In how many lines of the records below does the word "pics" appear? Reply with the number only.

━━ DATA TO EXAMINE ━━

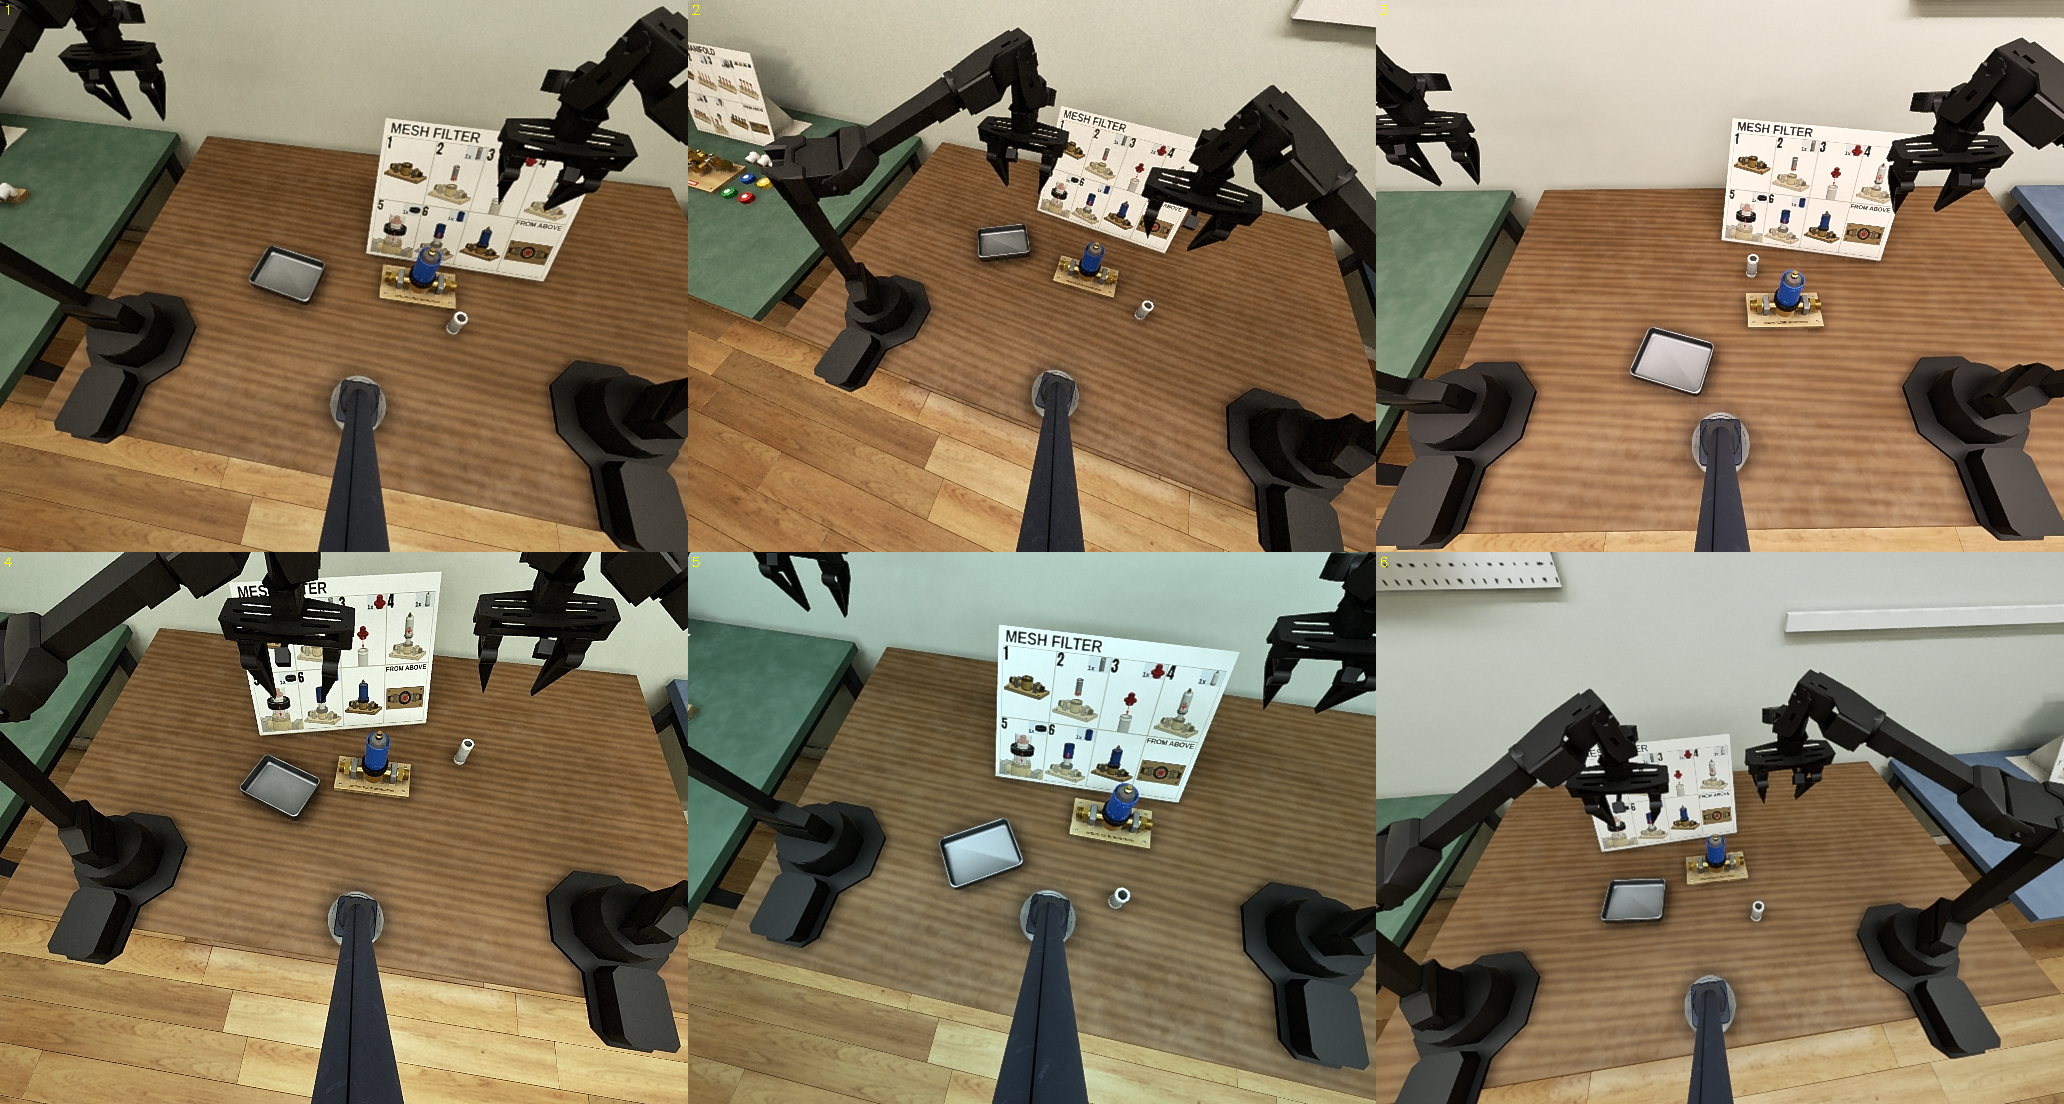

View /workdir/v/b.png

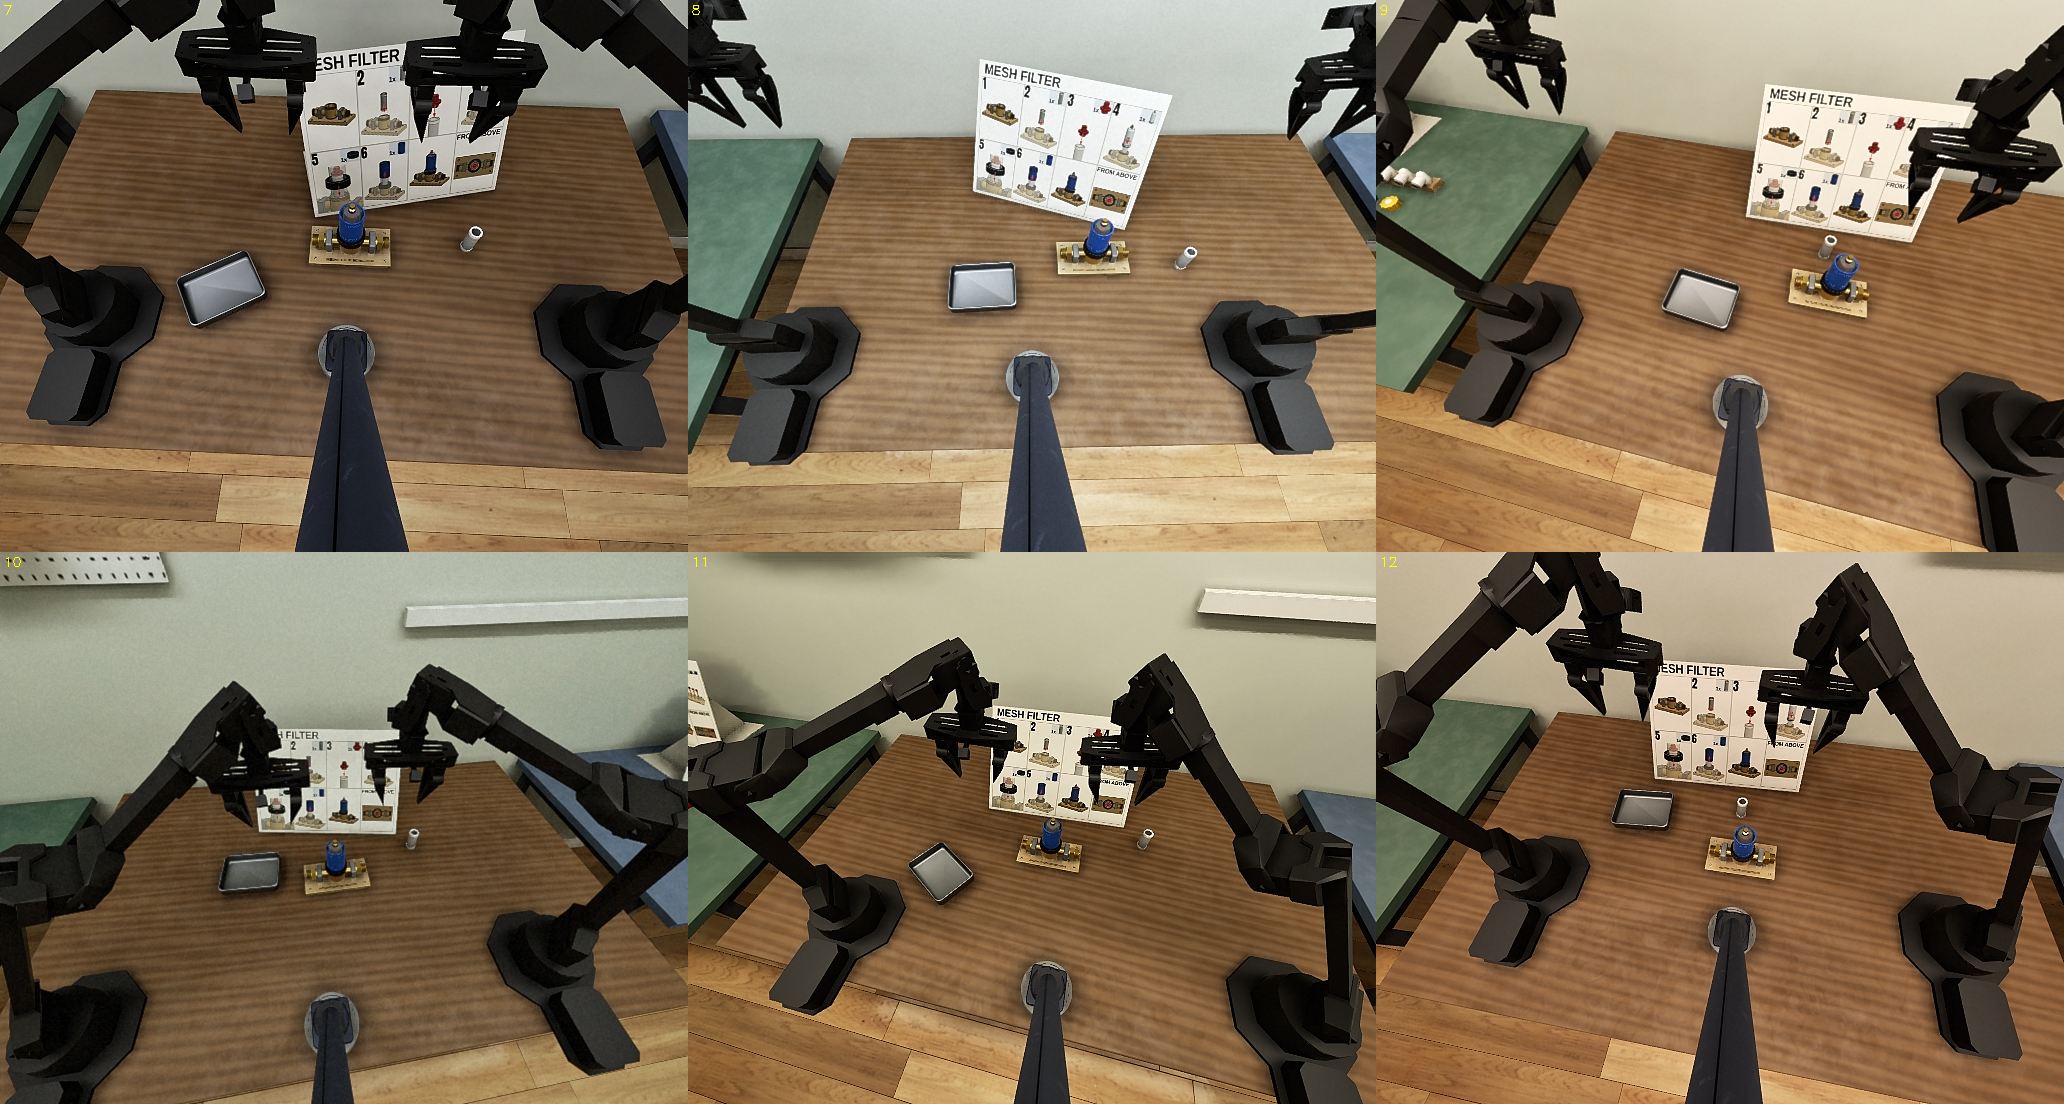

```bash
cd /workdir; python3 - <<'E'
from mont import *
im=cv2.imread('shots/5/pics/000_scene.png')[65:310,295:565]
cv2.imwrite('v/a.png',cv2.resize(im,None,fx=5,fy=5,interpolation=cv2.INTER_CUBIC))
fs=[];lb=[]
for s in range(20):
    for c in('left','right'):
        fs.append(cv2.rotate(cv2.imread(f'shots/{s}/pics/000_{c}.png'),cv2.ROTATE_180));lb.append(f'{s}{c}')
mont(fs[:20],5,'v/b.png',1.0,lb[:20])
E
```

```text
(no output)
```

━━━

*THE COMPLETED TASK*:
2